Alunos e protocolo de volta às aulas presenciais

Postado por: Tatiana Dornelles

Há alguns dias, ouvi atentamente a minha afilhada, de cinco anos, contar sobre a brincadeira em frente à casa. Ela e sua amiguinha, ambas de máscaras, correram, pularam, brincaram de boneca, etc. Ela estava empolgada contando o que tinha feito. “Ah, brincamos também de cabra-cega. Ela colocou minha máscara pra tapar os olhos”. Ops!
Mesmo com todas as explicações de distanciamento, uso de máscaras e higienização constante das mãos, seja com água e sabão ou álcool gel, as crianças não têm a mesma percepção de mundo do adulto. Elas até entendem, quando a gente explica, que há um vírus mortal e invisível circulando por aí, que é preciso se cuidar e manter distância das pessoas que não são do nosso convívio diário, mas, num momento rompante de brincadeira, toda essa teoria vai por água abaixo.
E, se é difícil controlar nossos filhos, afilhados e afins, quem dirá 15 alunos em uma sala de aula… E estou falando em 15 pensando no tal “escalonamento”, porque a realidade de uma sala de aula é de 30 a 35 estudantes (antes da pandemia). Quais serão as reações das crianças ao retornarem? Não vão se abraçar? Não vão querer abraçar os professores? Vão realmente conseguir não tomar a água da garrafa do colega? Vão ficar afastados uns dos outros? Vão ficar cerca de 4h de máscara? O protocolo de volta às aulas de forma presencial – do governo de Santa Catarina – é “perfeitinho” no papel. Mas será que vai funcionar?
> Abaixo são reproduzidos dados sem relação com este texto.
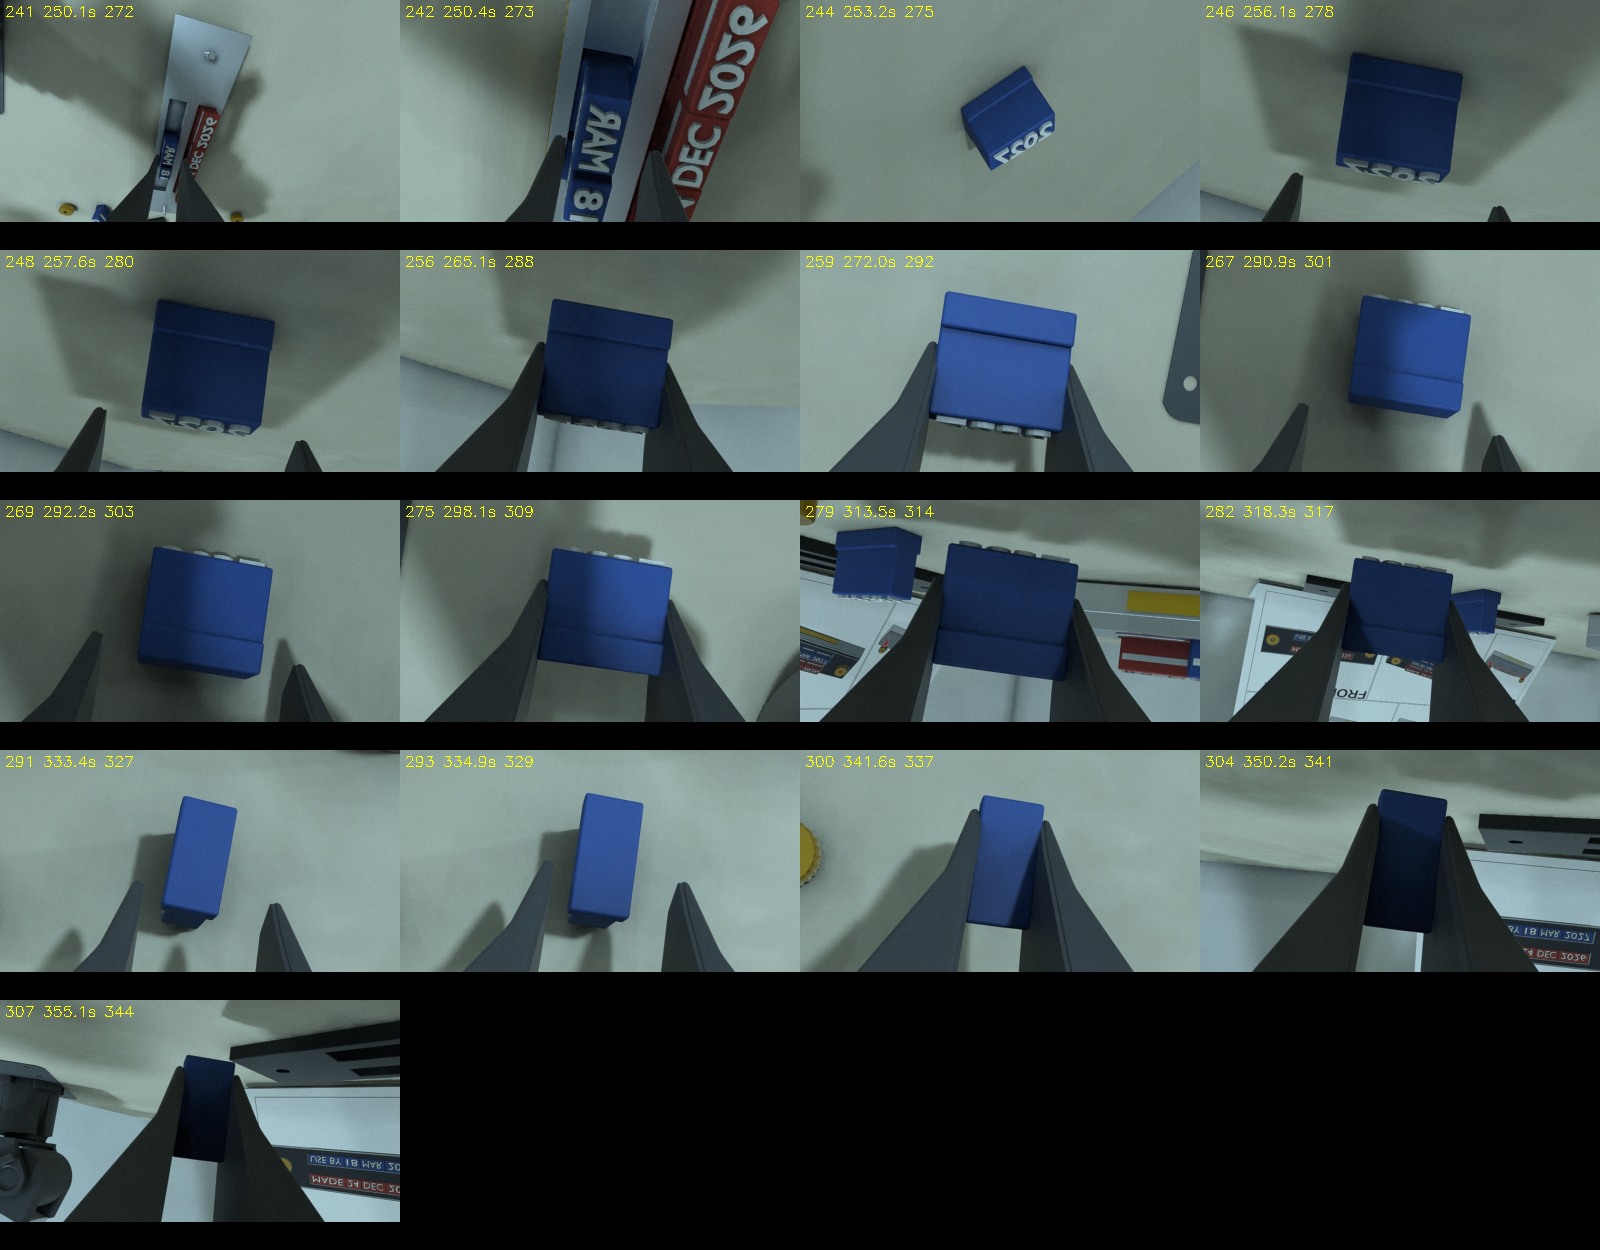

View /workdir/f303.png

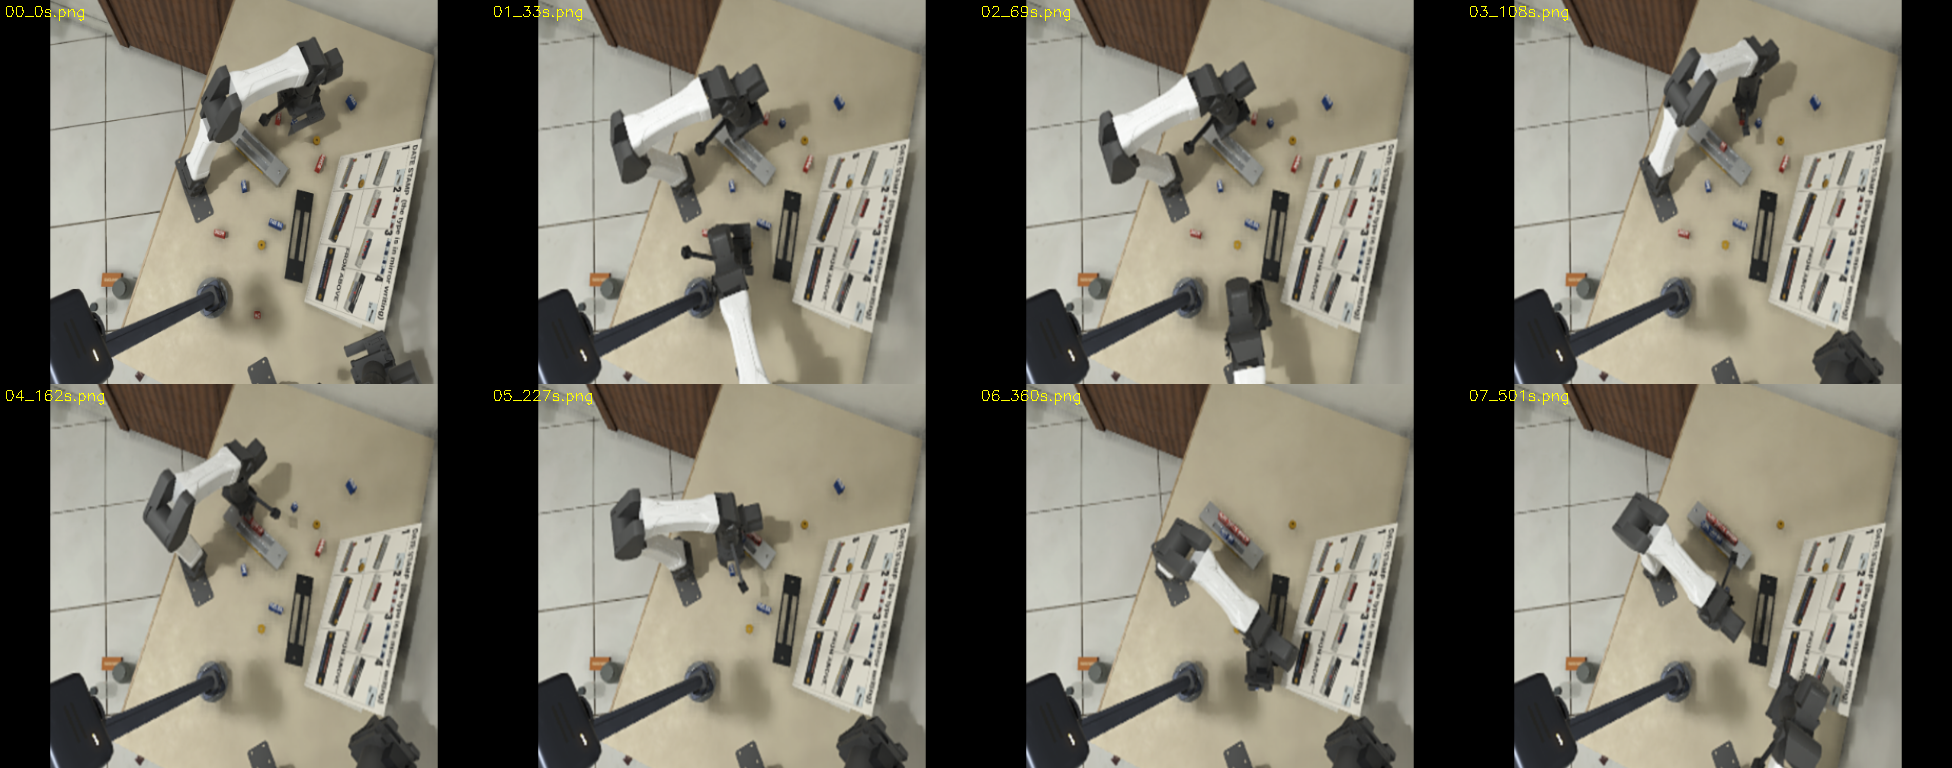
Na página 14, por exemplo, a recomendação é que os professores usem máscaras descartáveis, evitando as de tecido, e que troquem ao fim de cada aula ou mudança de sala. Eu tenho 10h na rede estadual e, com isso, tenho 5 turmas. Trabalhando uma vez por semana o dia inteiro, no meu horário pré-pandemia, eu trocava de aula/sala 10 vezes (cinco em cada período). São 10 máscaras que eu teria que trocar. Ou seja, um professor de 40h, com carga-horária cheia, trocaria cerca de 32 vezes. Isso numa semana, apenas. E falando de um professor, apenas. Será viável? O governo irá disponibilizar as máscaras aos profissionais? Ou teremos que tirar do próprio bolso?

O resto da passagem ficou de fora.